By Veronica Alcántara
The Mexican chemical industry provides 96% of the manufacturing industry, but only has the capacity to meet 25% of domestic demand.
In 2019, it accounted for the second largest GDP-largest industrial sector at 2.1%, which accounted for an annual consumption of $42 billion, however, due to the scarcity of raw materials it only had the capacity to serve 25% of the domestic chemical market, and this year because of the pandemic as of July apparent consumption fell 12%.
José María Bermudez, president of the National Association of chemical industry (ANIQ), unveiled this during the LII National Chemical Industry Forum, which was held virtually.
The industry leader asked federal authorities to work together to achieve the supply of the different inputs needed in the country. In her participation, Energy Secretary Rocío Nahle accepted the proposals of the chemical industry and agreed to meet with ANIQ once a month to advance the solution to the problems faced by companies in this sector.
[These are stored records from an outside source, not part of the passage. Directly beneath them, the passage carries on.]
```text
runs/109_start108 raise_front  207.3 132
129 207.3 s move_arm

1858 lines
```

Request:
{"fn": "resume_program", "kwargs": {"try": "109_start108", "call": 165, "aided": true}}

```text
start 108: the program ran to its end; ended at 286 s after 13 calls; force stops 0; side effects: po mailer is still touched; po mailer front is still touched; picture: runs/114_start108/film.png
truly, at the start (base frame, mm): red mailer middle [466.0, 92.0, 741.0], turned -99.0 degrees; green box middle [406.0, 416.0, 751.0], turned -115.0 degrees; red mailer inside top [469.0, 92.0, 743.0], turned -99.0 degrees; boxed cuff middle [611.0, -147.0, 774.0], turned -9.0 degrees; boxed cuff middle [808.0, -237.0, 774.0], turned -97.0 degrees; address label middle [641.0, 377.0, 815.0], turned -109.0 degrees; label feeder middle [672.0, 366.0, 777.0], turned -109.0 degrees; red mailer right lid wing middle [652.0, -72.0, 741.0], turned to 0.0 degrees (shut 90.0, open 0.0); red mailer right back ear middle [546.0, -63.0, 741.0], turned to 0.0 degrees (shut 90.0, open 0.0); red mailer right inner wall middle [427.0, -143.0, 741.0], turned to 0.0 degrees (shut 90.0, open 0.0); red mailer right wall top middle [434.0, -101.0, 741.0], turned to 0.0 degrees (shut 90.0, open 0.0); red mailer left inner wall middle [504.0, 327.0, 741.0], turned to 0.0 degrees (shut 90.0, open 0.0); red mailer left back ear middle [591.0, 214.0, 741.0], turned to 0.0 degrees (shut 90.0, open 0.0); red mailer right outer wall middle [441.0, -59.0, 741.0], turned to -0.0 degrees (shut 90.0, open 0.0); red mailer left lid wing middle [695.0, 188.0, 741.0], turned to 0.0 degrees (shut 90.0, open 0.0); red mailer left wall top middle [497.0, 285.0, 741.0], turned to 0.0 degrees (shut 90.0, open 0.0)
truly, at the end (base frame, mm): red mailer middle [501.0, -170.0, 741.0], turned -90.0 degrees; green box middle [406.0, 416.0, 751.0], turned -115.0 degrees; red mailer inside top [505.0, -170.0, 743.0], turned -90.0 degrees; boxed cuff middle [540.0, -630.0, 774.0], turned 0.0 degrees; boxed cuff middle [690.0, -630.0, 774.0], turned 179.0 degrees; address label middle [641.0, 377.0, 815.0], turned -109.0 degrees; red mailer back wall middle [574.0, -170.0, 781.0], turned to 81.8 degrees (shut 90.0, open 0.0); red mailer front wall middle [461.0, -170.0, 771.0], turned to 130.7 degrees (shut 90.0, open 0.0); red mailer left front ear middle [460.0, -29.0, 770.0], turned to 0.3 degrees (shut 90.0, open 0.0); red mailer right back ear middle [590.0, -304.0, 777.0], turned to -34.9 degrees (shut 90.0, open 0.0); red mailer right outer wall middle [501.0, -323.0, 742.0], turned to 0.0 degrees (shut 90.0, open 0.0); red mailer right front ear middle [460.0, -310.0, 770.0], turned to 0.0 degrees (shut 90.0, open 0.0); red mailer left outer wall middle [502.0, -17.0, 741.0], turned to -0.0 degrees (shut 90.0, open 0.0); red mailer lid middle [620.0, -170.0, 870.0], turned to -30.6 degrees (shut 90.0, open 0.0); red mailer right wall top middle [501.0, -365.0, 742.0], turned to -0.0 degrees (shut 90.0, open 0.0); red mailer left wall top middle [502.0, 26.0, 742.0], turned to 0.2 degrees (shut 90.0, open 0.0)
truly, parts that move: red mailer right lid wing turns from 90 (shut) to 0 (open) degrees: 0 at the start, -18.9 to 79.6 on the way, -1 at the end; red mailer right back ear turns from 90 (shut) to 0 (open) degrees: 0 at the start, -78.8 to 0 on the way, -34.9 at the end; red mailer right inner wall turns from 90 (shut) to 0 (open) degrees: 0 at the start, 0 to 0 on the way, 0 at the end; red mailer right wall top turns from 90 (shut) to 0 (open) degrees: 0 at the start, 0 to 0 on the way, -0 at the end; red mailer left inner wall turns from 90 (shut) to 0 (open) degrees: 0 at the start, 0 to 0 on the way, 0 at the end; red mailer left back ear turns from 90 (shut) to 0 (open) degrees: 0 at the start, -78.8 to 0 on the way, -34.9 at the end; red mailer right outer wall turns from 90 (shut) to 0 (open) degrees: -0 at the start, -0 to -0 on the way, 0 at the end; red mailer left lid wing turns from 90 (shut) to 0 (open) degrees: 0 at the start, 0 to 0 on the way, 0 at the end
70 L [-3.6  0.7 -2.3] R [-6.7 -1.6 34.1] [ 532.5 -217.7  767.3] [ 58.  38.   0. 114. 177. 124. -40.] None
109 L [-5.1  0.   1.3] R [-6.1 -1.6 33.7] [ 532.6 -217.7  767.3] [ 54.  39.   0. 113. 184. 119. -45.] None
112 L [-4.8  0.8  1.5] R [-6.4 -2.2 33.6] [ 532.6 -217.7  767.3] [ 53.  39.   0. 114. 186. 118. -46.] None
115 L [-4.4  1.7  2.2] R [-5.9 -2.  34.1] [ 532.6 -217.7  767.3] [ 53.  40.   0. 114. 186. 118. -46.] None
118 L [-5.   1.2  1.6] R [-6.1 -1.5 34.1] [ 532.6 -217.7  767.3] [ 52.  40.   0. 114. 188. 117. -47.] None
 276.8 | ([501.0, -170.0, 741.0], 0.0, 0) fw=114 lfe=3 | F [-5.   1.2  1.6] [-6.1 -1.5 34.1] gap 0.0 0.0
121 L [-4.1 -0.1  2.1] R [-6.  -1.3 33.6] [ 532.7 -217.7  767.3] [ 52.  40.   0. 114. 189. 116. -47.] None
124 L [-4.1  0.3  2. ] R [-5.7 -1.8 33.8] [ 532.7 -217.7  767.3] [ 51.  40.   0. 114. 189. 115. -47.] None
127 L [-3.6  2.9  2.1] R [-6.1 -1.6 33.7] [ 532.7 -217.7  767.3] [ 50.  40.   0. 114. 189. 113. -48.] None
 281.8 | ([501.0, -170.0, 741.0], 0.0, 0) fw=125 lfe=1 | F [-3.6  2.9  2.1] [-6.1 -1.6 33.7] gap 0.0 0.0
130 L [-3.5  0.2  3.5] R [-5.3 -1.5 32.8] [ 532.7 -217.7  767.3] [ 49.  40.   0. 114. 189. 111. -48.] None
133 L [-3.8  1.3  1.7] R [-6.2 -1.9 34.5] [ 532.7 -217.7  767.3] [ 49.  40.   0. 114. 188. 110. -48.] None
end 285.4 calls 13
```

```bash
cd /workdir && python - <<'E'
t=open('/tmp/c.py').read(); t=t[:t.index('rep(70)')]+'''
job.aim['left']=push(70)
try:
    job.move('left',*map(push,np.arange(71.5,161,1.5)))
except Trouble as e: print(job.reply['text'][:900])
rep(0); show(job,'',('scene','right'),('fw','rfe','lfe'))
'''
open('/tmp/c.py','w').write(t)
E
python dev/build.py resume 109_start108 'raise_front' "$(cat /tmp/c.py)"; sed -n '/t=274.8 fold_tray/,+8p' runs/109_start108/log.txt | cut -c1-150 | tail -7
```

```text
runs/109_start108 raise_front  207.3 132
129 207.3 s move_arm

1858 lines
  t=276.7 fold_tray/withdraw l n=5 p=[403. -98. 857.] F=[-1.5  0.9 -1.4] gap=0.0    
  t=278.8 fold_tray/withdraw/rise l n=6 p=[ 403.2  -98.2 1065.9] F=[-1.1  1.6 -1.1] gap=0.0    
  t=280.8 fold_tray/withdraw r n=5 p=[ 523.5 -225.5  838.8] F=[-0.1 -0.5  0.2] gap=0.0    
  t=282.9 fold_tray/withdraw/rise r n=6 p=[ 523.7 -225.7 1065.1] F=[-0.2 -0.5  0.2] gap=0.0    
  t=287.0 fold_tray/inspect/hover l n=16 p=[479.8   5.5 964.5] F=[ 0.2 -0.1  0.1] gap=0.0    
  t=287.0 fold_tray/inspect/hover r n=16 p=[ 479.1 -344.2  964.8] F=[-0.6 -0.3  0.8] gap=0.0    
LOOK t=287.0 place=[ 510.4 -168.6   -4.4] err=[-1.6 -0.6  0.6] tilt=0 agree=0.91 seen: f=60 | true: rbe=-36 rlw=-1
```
Currently the chemical industry in Mexico has a deficit of USD 32 billion by imports, so they consider it key to its reactivation, reduce dependence on imports with specific projects involving the parastatal Petróleos Mexicanos (Pemex), which today is in a difficult situation and is not able to supply the domestic market.
At the same event, Luis de la Calle, general manager of the consultancy De la Calle, Madrazo, Mancera (CMM) and who has participated in the negotiations for Mexico’s trade agreements, assured that the country has all the conditions to become a global manufacturing power, where the chemical industry will be key to it.
“If we increase the capacity and complexity of the chemical industry, this is going to be the basis for the growth of the entire manufacturing industry so that Mexico can then be North America’s export platform,” he said in video conferencing.
He noted that the Infrastructure Plan presented last week by the Mexican government includes several important chemical projects, including a fertilizer plant, an ammonia plant, and a terminal for the importation of ethane, which reflects an important change in the government’s strategy.
In its view, Mexico should take advantage of the country in the region of the world where energy is the lowest in the world, so it suggested that chemical companies collaborate with the government in boosting investments for this sector.
“North America is going to be the region of the world with the largest and most successful petrochemicals in the coming years because in this region are the cheapest inputs in the world and Mexico has to become a country where not only are we waiting for US purchase orders to arrive, but we have to become a country where the private sector proposes solutions to the United States to compete successfully around the world and the possibilities are huge.”
Luis de la Calle emphasized that the country has advantages that other countries do not have, not only being in the region of the world with the most vibrant energy sector, but is the only emerging country with the greatest number of trade agreements with all regions of the world.
In particular, the entry into force of the Treaty between Mexico, the United States and Canada (T-MEC) provides opportunities for all industrial sectors, so the specialist felt that companies and the government should focus efforts on working on what is needed to capture these opportunities.
Another advantage of the country is that global manufacturing companies are diversifying their supply chains due to the high risk of relying on China, so in the future they will seek to invest in other destinations and Mexico may be an attractive alternative to it.
“Mexico is a great industrial power with little gas, if we had a lot of gas, we would be hugely productive and powerful. So, we need logistics, cheap energy, and thirdly, we need technology,” De la Calle said.
He added that companies should lose the fear of investing in technology and take advantage of Mexico’s young country and bet on training the best engineers in the world, to move to an economy where creativity, ideas and knowledge prevail.